A dirla tutta, a prescindere dal risultato, il tutto era un rito per la Termoli del calcio che si ripeteva una domenica si ed una domenica no.

IL LUOGO. In piena coerenza il rito non poteva che avvenire nel bar dello Sport. Quale? Uno ce n’era. In fondo al Corso Nazionale, poco prima di poter svoltare a sinistra per andare sul piano di Sant’Antonio.

L’occupazione in massa del bar era praticamente una ressa che si estendeva sul marciapiede e sul corso antistanti il locale. Iniziava almeno mezz’ora prima del termine della partita. Che era uguale per tutte le partite di calcio della nazione di qualsiasi livello (seria A, serie B, serie C etc.): inizio h 1430; termine alle 1615. (La puntualità delle partite di calcio e l’inizio della benedizione del papà in San Pietro – h 1200 sono le due cose che hanno sempre funzionato in Italia, tralasciando l’attuale rivoluzione nel settore calcio)

L’ATTESA. Si parlava ovviamente di calcio. Si vociava. Si pronosticava. Tutto ad alto volume in un crescendo continuo per superarsi in decibel, tutti contro tutti. Insomma un casino. Che però d’incanto scompariva quando il super termolese rappresentante dei tifosi termolesi entrava nella cabina telefonica in attesa della chiamata del corrispondente tifoso – accompagnatore- uomo tuttofare che aveva seguito la squadra in trasferta ed avrebbe dovuto comunicare il risultato.

Dopo le 16.30 ogni minuto che passava era una freccia al cuore dei tifosi.
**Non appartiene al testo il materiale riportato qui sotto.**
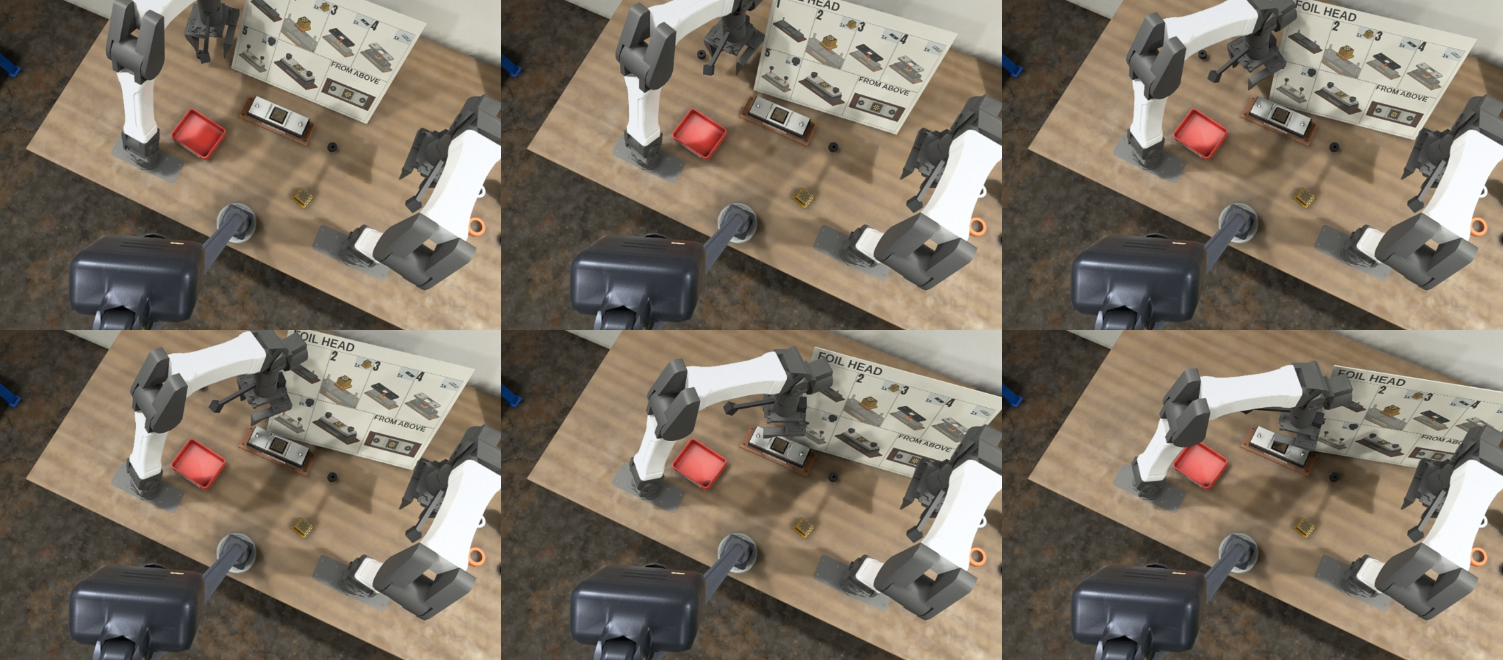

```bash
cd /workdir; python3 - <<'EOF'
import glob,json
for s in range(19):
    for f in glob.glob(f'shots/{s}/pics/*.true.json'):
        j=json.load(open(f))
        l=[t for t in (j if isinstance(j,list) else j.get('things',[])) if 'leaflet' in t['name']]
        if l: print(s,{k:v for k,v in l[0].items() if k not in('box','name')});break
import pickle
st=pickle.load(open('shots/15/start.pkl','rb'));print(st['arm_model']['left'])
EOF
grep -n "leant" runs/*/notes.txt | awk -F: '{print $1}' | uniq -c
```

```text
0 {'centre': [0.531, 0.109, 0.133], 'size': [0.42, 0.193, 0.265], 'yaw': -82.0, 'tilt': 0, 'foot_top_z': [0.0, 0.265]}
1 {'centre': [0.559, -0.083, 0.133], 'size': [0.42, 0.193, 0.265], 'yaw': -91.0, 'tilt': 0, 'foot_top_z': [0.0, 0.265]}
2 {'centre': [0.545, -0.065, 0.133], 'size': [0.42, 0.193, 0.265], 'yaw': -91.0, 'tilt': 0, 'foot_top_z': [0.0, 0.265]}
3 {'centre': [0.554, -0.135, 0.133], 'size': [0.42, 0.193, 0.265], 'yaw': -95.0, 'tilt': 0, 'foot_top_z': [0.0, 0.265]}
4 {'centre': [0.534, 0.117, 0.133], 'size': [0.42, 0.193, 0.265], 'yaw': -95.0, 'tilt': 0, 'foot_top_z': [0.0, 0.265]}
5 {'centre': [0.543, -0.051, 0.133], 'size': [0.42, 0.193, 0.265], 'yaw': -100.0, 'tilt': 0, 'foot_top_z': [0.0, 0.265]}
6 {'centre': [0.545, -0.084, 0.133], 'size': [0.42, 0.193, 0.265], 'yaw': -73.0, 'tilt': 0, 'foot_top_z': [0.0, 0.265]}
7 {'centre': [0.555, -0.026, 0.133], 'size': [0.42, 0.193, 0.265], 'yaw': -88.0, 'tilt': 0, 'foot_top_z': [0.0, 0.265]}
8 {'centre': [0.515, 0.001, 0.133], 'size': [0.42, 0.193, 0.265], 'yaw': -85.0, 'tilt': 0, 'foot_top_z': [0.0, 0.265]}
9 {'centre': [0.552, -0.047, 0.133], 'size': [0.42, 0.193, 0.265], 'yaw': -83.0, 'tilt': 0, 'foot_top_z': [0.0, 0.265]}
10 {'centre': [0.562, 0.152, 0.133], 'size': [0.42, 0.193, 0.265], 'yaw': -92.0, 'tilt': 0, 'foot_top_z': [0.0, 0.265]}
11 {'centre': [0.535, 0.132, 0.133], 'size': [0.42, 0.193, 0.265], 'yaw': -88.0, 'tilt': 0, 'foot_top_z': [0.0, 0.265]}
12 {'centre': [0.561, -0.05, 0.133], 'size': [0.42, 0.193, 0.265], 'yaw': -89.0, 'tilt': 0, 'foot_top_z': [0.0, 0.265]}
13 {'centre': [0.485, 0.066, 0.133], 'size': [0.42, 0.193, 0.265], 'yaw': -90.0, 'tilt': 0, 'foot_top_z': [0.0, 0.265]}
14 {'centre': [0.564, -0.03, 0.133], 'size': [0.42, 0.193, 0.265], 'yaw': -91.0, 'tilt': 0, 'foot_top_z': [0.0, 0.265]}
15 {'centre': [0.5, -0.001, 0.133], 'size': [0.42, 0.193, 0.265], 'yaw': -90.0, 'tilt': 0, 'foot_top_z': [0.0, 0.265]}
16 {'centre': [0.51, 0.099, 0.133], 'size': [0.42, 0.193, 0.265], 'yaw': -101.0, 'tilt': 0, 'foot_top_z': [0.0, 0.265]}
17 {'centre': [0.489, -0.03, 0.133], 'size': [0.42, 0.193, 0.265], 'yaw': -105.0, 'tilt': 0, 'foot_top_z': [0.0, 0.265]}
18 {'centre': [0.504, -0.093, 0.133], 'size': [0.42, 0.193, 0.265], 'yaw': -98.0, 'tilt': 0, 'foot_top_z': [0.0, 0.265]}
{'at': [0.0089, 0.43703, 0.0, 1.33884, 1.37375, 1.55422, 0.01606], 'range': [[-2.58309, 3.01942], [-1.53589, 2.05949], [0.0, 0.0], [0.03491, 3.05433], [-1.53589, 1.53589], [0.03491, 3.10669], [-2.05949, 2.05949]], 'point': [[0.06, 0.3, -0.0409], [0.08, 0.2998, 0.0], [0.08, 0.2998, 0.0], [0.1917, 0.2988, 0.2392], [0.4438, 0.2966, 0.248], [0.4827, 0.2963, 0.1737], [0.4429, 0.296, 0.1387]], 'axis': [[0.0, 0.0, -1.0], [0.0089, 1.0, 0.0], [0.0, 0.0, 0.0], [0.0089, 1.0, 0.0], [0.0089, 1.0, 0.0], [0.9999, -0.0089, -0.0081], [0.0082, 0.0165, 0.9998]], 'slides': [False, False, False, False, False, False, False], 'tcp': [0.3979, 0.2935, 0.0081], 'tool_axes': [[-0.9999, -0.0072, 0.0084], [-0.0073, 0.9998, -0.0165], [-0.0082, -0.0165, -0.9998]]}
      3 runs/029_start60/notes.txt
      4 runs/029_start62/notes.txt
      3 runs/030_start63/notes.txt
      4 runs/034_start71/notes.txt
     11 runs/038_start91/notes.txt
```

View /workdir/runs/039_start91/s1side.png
Perché si sa chi deve dare notizie negative tende a darle in ritardo. Non mancavano le giustificazioni ottimistiche: forse il primo telefono utile è lontano dal campo sportivo, forse l’unico telefono del paese della squadra ospitante non funziona. Ovviamente i più pessimisti:abbiamo perso e basta!

IL RISULTATO. Finalmente squilla il telefono. Colui che annuncerà la novella ai tifosi in sala entra in cabina chiedendo di fare silenzio. Subito obbedito, una quiete tombale. Brevissimo tempo. Meno di un minuto. Esce dalla cabina. Viso nero e sguardo accigliato. Tutti hanno compreso la sconfitta. Il dubbio: con onore o una mazzata? Una voce dalla sala a quanto abbiamo perso? La risposta Tre a zero suonava come un annuncio mortuario.

LA FINE (o quasi) DELL’EVENTO. La domenica sportiva era terminata. I più si riversavano sul Corso per il passeggio. Oppure andavano a cinema. Od altro.

I chiu sfegat-t continuavano a parlare di calcio e della partita non avendo nessuna notizia a riguardo (tranne che il risultato), come facessero una frittata senza avere le uova. Ed attendevano il bus di ritorno della squadra, fosse anche previsto per la mezzanotte. Un calcio parlato senza immagini. Che tempi. Ma c’era la radio per le partite nazionali.